Terechte nieuwsgierigheid, want er zijn de afgelopen tijd niet heel veel kansen geweest om Surinaamse kunst te zien. Tot 1975, toen deze Nederlandse ex-kolonie onafhankelijk werd, waren er met enige regelmaat tentoonstellingen en studeerden of woonden en werkten er altijd wel kunstenaars in Nederland. Maar de onafhankelijkheid veroorzaakte een waterscheiding: sommige kunstenaars kozen voor een bestaan in Nederland, anderen kozen juist voor het verse vaderland.
© collectie René Tosari
Met een staatsgreep in 1980 en de beruchte decembermoorden in 1982 drong de wig dieper de samenleving in. Verschillende kunstenaars, verzamelaars en intellectuelen ontvluchtten het land, toonaangevende kunstenaars-docenten als Jules Chin A Foeng (1983) en Nola Hatterman (1984) overleden, anderen zochten taai hun eigen weg.
Pas in de jaren 1990 ontstond er weer toenadering tussen de jonge republiek en het oude moederland. Dat leidde tot een grote overzichtstentoonstelling in 1995: Twintig jaar beeldende kunst in Suriname toonde werk dat tussen 1975 en 1995 in Suriname was gemaakt, en was allereerst in het Surinaams Museum in Paramaribo te zien.

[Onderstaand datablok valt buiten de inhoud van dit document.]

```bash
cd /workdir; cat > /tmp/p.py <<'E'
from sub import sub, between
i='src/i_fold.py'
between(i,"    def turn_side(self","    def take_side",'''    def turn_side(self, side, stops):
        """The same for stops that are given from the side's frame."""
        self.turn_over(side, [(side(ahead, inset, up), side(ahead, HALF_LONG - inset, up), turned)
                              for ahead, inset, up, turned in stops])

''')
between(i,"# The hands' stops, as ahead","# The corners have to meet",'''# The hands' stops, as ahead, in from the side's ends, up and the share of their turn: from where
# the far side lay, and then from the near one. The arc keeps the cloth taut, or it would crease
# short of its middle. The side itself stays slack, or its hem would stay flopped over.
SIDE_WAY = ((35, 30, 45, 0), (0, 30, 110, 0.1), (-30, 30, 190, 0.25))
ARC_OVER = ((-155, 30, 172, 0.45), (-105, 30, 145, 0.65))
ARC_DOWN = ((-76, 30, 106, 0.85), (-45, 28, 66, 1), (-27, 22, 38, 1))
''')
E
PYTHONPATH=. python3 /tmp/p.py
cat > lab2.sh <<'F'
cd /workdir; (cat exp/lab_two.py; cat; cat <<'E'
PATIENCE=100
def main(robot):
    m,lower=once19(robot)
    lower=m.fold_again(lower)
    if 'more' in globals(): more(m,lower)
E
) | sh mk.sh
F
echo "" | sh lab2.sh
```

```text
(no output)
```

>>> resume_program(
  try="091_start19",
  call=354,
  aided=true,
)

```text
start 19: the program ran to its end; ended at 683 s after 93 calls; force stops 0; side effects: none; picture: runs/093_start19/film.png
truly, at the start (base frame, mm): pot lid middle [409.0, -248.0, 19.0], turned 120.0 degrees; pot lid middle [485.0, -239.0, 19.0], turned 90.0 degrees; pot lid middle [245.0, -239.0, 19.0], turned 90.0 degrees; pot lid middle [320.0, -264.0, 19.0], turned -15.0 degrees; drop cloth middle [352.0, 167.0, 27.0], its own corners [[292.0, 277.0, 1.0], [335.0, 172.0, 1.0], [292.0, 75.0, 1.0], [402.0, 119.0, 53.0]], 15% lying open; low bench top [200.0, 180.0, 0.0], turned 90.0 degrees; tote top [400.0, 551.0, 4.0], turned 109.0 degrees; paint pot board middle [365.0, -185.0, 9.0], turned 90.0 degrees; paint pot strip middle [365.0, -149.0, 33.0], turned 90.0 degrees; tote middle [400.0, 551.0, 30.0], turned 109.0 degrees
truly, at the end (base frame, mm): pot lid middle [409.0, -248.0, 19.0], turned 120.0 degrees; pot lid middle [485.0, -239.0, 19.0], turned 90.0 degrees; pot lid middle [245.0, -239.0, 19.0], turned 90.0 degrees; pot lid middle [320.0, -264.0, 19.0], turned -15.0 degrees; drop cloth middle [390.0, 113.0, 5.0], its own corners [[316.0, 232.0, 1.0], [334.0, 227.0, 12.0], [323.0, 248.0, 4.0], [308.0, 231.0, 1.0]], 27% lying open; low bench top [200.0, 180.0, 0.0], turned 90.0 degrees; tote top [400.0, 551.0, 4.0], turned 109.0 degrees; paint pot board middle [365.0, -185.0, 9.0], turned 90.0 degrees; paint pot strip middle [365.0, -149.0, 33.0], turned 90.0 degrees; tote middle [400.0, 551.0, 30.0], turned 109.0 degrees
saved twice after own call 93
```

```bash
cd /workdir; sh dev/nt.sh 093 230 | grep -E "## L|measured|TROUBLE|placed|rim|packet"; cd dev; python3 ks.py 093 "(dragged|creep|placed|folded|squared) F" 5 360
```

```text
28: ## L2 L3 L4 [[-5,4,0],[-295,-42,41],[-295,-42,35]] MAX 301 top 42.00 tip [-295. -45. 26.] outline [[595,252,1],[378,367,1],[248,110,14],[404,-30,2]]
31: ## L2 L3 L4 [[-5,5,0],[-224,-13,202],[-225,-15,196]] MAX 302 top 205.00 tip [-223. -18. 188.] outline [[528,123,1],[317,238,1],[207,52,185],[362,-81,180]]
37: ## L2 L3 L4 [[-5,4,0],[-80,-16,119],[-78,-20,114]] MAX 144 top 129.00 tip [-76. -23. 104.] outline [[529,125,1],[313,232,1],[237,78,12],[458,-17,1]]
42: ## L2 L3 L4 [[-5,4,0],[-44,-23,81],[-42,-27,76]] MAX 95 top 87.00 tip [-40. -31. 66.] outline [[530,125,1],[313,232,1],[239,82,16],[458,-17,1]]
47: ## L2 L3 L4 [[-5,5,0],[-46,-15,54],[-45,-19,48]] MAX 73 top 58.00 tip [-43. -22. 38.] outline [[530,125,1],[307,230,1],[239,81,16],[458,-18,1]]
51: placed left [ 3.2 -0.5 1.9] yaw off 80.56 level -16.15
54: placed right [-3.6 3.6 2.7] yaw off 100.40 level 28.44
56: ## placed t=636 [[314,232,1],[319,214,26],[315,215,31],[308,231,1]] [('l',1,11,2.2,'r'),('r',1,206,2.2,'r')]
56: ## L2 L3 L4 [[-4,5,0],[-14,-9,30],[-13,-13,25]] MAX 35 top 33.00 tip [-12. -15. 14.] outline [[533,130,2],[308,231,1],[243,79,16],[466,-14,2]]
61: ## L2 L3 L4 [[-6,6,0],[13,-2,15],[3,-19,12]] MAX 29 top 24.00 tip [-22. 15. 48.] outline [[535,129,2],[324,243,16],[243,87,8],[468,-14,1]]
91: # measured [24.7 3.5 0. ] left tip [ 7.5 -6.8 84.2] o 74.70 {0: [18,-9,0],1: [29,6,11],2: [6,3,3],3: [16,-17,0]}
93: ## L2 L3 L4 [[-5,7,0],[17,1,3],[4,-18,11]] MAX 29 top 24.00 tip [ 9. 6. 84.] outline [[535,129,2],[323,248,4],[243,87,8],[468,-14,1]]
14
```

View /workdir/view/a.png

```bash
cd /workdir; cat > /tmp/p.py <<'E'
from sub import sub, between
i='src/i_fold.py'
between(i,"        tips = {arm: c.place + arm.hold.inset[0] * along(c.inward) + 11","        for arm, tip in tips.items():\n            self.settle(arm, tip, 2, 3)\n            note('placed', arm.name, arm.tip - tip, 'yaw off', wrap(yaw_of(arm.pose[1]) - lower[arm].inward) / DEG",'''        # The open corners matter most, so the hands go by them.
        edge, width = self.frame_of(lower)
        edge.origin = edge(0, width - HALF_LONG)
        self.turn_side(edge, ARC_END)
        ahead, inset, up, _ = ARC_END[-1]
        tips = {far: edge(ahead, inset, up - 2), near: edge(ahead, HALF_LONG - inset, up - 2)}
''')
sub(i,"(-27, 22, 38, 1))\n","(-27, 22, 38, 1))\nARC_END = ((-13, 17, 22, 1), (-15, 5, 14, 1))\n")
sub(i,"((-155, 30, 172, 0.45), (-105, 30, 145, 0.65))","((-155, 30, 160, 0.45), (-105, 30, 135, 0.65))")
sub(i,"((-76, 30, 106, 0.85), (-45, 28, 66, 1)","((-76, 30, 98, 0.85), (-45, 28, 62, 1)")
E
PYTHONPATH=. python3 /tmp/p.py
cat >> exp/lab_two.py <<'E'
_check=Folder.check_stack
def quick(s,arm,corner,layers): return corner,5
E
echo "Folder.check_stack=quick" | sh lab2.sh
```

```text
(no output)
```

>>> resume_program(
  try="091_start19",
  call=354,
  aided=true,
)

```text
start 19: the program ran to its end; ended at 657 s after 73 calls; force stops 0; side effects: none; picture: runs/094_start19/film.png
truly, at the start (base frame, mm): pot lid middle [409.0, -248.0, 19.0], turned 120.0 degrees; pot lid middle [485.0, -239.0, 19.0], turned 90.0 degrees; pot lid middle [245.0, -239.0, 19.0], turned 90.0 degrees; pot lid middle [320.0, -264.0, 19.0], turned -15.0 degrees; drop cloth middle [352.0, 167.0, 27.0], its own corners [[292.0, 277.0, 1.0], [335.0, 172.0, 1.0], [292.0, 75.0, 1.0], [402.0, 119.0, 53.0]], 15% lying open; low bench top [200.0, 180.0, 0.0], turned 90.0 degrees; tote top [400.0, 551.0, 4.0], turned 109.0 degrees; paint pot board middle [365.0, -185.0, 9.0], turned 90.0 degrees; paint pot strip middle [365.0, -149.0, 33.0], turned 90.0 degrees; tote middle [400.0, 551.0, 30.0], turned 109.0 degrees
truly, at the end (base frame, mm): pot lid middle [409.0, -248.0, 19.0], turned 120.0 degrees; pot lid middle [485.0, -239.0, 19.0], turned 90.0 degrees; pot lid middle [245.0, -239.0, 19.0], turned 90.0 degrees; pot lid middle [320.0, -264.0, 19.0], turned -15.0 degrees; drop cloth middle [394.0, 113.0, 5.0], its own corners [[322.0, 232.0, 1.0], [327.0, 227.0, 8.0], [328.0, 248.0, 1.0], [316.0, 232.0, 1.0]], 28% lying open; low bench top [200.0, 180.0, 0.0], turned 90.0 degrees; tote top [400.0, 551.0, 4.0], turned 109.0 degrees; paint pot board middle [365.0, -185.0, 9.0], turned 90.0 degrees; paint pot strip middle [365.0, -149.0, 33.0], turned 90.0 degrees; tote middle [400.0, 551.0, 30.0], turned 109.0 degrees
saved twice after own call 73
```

Vervolgens ging de expositie met enkele aanvullingen in 1996 naar het Stedelijk Museum in Amsterdam. Pas een kwarteeuw later is er een vervolg gekomen: eind 2019, begin 2020 met De Grote Suriname Tentoonstelling in de Amsterdamse Nieuwe Kerk, al was moderne kunst daar slechts een onderdeel van een brede tentoonstelling over de Surinaamse (cultuur)geschiedenis. En nu dus met Surinaamse School.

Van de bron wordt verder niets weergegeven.